Locally, machinery for dealing with mental disease and defect is developing along sound lines, although we believe that the question of payment for treatment at the Neuro-Psychopathic Clinic should receive careful study. The need for a psychopathic ward in New Haven is of course scute; but this, and the general question of local clinic coordination, must await the completion of Yale's Mental Hygiene program, whose furfilment will go far to make all desirable things possible.
Dean M. C. Winternitz in his annual report to the President of Yale University for 1925-26 noted that plans were already in process of preparation for an "Institute of Human Behavior which is to be located in the vicinity of the School of Medicine and the New Haven Hospital. The building will include facilities for the Department of Psychology, the Institute of Experimental Psychology, the Department of Research in Child Hygiene, and the proposed work (including wards) in Psychiatry and Mental Hygiene. It is believed that the realization of this concept will accelerate the progress of the fundamental sciences associated with behavior, will remove the artificial barriers that exist between mental hygiene and psychiatry, as well as between psychiatry and psychology, and will stimulate the much desired cooperation which is essential between the groups engaged in the study of normal and abnormal mental reactions."

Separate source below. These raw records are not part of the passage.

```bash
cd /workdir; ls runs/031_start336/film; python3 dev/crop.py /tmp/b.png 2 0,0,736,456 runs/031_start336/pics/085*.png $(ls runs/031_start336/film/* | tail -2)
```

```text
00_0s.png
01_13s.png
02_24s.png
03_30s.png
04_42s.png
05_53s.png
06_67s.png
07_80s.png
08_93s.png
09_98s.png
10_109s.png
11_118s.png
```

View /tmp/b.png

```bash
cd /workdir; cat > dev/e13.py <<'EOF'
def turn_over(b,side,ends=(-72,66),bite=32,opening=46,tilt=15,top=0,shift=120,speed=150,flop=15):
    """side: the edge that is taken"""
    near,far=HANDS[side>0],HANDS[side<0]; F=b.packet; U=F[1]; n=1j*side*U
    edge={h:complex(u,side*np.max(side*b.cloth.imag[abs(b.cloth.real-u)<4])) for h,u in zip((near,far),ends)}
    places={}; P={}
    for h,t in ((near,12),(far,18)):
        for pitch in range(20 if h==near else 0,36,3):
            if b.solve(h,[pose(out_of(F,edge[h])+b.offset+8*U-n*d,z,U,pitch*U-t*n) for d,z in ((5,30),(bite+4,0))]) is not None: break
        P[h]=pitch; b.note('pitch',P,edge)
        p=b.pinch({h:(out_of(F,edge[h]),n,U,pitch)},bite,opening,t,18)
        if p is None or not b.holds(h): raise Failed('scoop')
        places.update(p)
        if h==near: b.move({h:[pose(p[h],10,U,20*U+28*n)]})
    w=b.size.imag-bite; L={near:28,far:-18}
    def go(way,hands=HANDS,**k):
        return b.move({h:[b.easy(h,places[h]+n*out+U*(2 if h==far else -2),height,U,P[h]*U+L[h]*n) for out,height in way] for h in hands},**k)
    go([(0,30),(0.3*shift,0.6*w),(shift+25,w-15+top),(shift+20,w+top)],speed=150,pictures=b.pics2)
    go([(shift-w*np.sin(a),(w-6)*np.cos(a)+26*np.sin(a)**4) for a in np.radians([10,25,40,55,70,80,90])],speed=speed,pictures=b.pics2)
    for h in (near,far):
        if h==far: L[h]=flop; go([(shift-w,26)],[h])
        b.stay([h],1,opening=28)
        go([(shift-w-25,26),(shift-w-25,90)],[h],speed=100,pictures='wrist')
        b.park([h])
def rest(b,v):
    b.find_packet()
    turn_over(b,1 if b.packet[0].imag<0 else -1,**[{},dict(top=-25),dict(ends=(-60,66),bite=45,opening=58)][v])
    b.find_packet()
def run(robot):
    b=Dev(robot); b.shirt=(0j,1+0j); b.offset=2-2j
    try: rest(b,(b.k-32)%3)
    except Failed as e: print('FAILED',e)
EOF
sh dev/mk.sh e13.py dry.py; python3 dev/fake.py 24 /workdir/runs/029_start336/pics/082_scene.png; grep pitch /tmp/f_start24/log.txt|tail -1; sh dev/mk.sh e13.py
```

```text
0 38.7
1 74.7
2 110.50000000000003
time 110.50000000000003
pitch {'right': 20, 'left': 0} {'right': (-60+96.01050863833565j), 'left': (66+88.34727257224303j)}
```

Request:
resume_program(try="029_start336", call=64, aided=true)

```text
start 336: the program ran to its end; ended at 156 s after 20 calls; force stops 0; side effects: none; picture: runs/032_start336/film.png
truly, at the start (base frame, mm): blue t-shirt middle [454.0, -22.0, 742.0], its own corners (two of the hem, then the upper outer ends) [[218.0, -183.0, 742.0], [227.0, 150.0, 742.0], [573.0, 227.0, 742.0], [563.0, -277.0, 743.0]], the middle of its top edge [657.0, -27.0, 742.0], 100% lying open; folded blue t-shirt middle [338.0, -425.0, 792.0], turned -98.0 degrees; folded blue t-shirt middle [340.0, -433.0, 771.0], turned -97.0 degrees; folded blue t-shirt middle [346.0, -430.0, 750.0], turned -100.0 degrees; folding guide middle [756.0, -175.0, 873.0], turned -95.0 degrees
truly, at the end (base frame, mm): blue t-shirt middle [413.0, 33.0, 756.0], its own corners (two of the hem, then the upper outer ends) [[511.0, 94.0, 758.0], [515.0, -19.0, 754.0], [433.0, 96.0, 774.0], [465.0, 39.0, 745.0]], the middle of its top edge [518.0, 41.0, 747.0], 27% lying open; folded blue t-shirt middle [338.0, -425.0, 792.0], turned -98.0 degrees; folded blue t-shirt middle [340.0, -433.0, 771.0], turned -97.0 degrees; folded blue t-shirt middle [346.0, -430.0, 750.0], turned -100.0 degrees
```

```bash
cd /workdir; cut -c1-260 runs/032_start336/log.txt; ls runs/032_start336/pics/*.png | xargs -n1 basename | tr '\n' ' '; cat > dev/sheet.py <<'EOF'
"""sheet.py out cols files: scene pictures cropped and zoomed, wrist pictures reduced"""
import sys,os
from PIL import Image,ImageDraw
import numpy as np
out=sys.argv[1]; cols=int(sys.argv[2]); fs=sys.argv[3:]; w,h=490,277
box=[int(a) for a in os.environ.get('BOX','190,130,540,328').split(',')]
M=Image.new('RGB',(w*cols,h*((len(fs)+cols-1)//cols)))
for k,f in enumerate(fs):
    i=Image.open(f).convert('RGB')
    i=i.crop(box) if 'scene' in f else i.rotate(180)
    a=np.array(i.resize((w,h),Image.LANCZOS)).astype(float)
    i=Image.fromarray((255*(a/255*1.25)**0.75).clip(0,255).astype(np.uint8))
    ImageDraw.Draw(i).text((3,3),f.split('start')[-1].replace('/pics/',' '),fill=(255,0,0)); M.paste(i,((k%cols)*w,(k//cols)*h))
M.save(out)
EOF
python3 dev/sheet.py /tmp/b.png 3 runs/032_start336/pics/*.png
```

Such an institute as that here visualized would not only offer the natural coordinating center for all the mental hygiene work of New Haven, but would also go far to solve the greatest difficulty in the entire field, the crying need for soundly trained expert workers.
Recommendation 81. That the Connecticut Society for Mental Hygiene be encouraged to complete its contemplated survey of the mental hygiene problems of Connecticut with a view to the formulation of a sound State program of constructive development in this field.
Recommendation 82. That the Community Chest should take an active part in urging upon the 1929 Legislature the vital necessity for immediate provision of some part of the resources for institutional care of mental disease and defect which are so urgently needed
Recommendation 83. That the Chest should ask the New Haven Branch of the Connecticut Society for Mental Hygiene to study and report upon the possibility of increasing the financial resources of the Neuro-Psychopathic Clinic by collecting the costs of services rendered from those who are able to meet them.
Recommendation 84. That every possible public support should be given to the Yale program for an Institute of Human Behavior (to include a psychopathic ward) and that the local clinic program should be continued along its present lines until this Institute is organized.
Recommendation 85. That the Department of Charities should discuss with the authorities of the New Haven Hospital the possibilities of securing provision for the care of mentally diseased persons temporarily committed to its care for observation.